The class generates the signals associated to the harmonics \(Y_{l,m}\) according to a radius \(\rho\), an azimuth \(\theta\) and an elevation \(\varphi\).
The coefficients of the harmonics are defined by:
\[Y_{l,m}(\theta, \varphi) = G_{l,m}(\rho) P_{l, \left|m\right|}(\sin{(\varphi)}) e^{+im\theta} k_{l, m} \]
with
\(G_{l,m}(\rho)\) the radius part of the equation,
\(e^{+im\theta}\) the azimuth part with \(i\) the imaginary,
\(P_{l, \left|m\right|}(\cos{(\varphi)})\) the elevation part of the equation with \(P_{l, \left|m\right|}(x)\) the associated Legendre polynomials,
\(k_{l, m}\) the normalization and
\(N\) the order of decomposition, \(l\) the degree, \(m\) the azimuthal order, \(\rho\) the radius, \(\theta\) the azimuth and \(\varphi\) the elevation in radian.
The radius \(\rho\) is included between \(0\) and \(+\infty\). \(0\) is the center of the soundfield, \(1\) is the radius of the ambisonics circle or sphere, beyond this limit the gains \(G\) of the harmonics decrease globally and before the gains \(G\) decrease independently:
if \(\rho\ge1\)
\[G_{l,m}(\rho) = \frac{1}{\rho}\]
else
\[G_{l,m}(\rho) = \rho^l((1-\rho)(N-l)+1)\]
The azimuth \(\theta\) in radian is included between \(0\) and \(2\pi\).
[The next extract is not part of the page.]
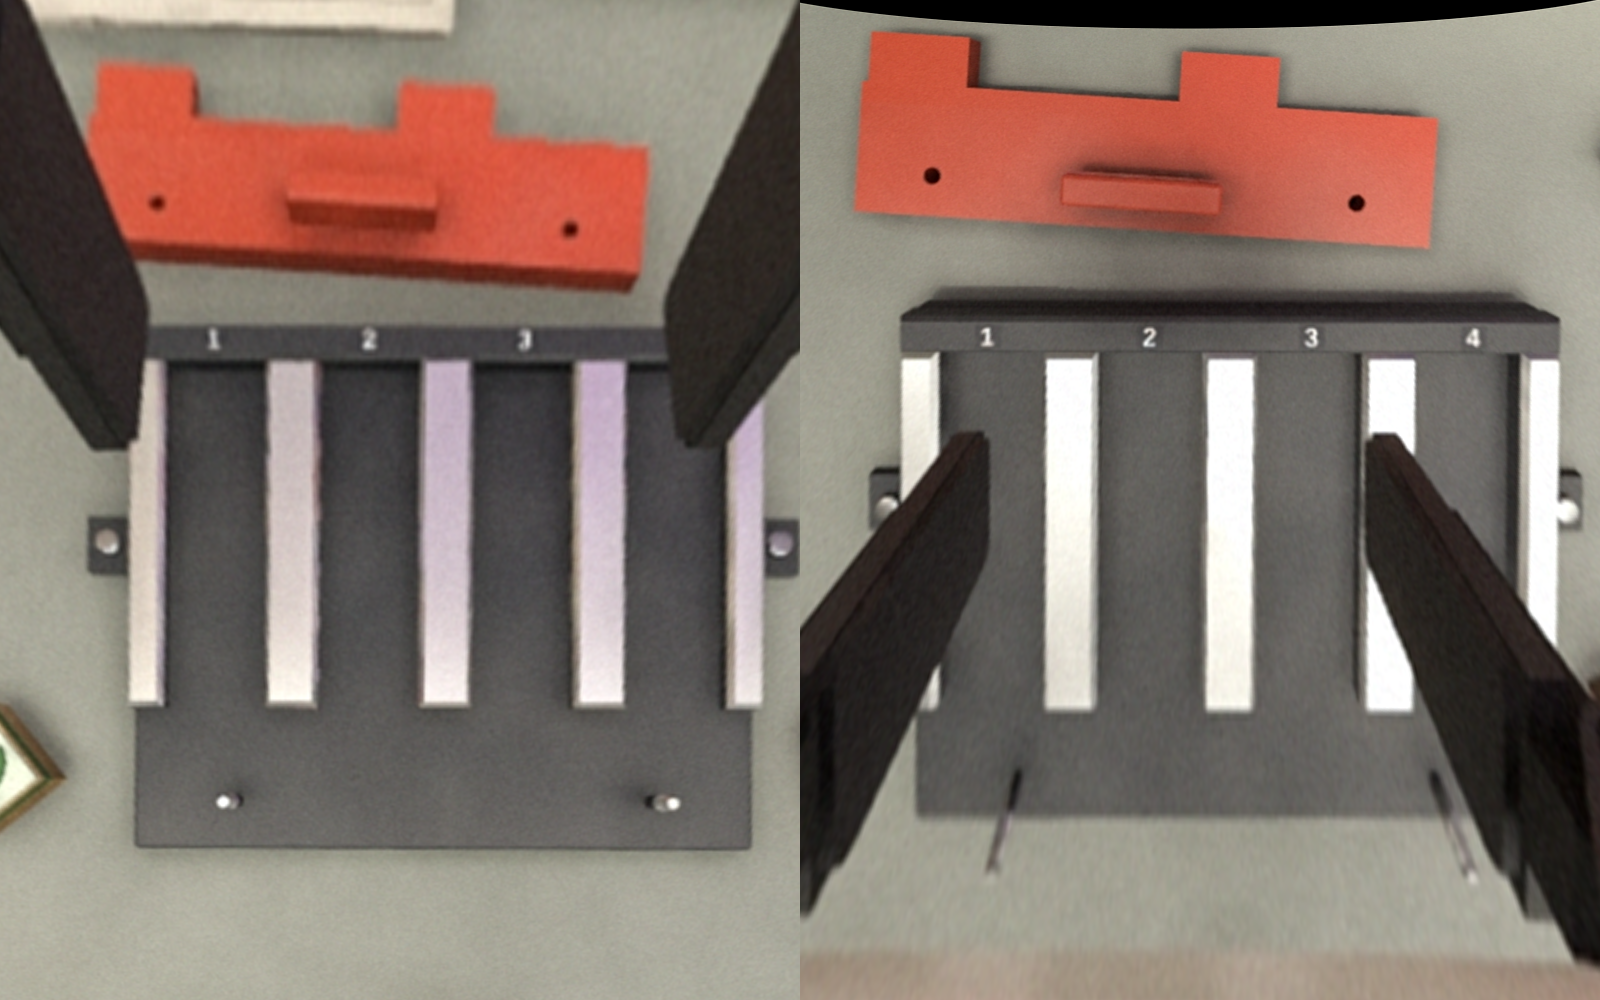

The direction of rotation is counterclockwise. The \(0\) radian is \(\frac{\pi}{2}\) phase shifted relative to a mathematical representation of a circle, then the \(0\) radian is at the "front" of the soundfield. The azimuth part in the imaginary form of the equation \(e^{+im\theta}\) can be expressed with the real form :
if \(m\geq0\)
\[e^{+im\theta} = \cos{(\left|m\right|\theta)}\]
else
\[e^{+im\theta} = \sin{(\left|m\right|\theta)}\]
The elevation \(\varphi\) is included between \(-\pi\) and \(\pi\). The direction of rotation is from bottom to the top. The \(0\) radian is centered at the "front" of the soundfield, then \(\frac{\pi}{2}\) is at the top, \(-\frac{\pi}{2}\) is at the bottom and \(\pi\) is behind. Note that if the angle of elevation is between \(\frac{\pi}{2}\) and \(\frac{3\pi}{2}\), the azimuth is reversed. The elevation part \(P_{l, \left|m\right|}(x)\) of the formula can be expressed with the recursives formulas:
\[P_{l+1,l+1}(x) = -(2l+1)\sqrt{(1-x^2)}P_{(l,l)}(x) \]
\[P_{l+1,l}(x) = x(2l+1)P_{(l,l)}(x) \]
\[P_{l+1,m}(x) = \frac{x(2l+1)P_{(l,m)}(x) - (l+m)P_{(l-1,m)}(x)}{l-m+1} \]
and with
\[P_{0, 0}(x) = 1\]
The normalization part \(k_{l, m}\) is equivalent to :
if \(m = 0\) then
\[k_{l, m} = 1\]
else
\[k_{l, m} = \sqrt{\frac{(l - \left|m\right|)!}{(l + \left|m\right|)!}}\sqrt{2} \]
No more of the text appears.